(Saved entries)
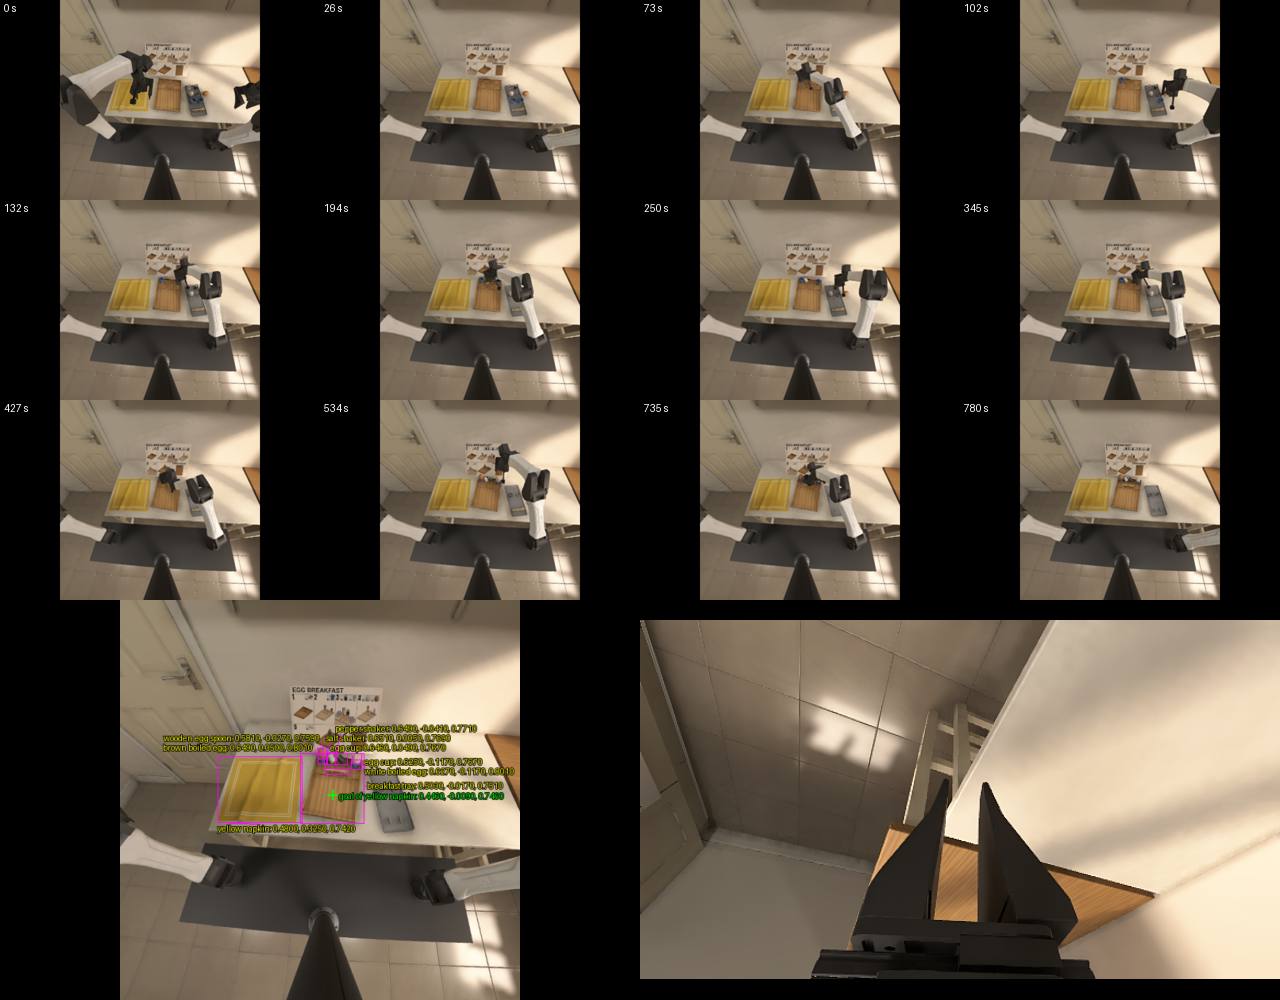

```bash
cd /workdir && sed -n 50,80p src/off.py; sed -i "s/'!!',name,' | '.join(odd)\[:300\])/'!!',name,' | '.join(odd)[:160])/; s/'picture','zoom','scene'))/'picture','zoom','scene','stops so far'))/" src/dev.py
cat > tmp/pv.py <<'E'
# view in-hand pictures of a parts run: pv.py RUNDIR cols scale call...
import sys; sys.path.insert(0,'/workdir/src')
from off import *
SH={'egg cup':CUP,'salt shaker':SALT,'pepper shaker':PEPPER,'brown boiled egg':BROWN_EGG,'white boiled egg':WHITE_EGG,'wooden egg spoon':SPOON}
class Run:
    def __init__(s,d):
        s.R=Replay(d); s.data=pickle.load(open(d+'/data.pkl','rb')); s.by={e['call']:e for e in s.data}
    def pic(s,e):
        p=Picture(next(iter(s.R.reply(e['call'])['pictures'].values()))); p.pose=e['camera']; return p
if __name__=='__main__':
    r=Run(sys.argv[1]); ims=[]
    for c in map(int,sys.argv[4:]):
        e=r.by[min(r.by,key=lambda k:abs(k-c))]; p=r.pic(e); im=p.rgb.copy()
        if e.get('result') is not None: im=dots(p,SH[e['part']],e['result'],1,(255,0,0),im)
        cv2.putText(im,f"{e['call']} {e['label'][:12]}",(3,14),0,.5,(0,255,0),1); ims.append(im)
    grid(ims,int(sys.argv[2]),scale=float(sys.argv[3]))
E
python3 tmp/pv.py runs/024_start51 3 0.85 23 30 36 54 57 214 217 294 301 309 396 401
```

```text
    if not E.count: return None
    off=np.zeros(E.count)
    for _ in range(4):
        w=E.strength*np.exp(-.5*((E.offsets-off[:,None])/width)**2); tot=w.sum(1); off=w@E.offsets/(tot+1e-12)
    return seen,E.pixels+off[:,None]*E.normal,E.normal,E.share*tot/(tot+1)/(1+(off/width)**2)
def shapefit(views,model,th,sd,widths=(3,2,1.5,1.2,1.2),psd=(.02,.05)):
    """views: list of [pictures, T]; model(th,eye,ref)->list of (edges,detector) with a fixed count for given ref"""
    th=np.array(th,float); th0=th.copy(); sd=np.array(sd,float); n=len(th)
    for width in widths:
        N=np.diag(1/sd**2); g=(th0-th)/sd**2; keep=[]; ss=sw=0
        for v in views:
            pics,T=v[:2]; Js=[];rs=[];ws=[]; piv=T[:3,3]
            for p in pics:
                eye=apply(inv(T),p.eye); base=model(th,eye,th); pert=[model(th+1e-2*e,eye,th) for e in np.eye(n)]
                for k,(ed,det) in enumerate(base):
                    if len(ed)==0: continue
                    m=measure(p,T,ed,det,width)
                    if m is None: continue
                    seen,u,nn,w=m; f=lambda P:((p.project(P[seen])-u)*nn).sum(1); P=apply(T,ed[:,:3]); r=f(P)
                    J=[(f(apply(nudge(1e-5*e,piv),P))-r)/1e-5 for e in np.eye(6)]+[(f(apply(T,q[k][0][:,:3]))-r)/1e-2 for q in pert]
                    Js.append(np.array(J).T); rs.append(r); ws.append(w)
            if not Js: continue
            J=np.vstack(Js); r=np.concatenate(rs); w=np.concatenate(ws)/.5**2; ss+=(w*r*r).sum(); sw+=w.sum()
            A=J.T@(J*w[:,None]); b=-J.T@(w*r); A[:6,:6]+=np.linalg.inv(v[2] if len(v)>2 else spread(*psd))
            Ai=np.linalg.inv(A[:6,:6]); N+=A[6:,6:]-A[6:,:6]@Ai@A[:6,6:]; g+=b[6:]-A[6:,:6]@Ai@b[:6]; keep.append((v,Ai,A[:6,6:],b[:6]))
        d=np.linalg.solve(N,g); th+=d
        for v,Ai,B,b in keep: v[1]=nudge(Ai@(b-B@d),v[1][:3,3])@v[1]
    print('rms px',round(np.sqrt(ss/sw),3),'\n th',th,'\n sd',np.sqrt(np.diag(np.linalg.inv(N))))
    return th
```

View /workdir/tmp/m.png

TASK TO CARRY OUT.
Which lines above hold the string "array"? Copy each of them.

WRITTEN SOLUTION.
    th=np.array(th,float); th0=th.copy(); sd=np.array(sd,float); n=len(th)
                    Js.append(np.array(J).T); rs.append(r); ws.append(w)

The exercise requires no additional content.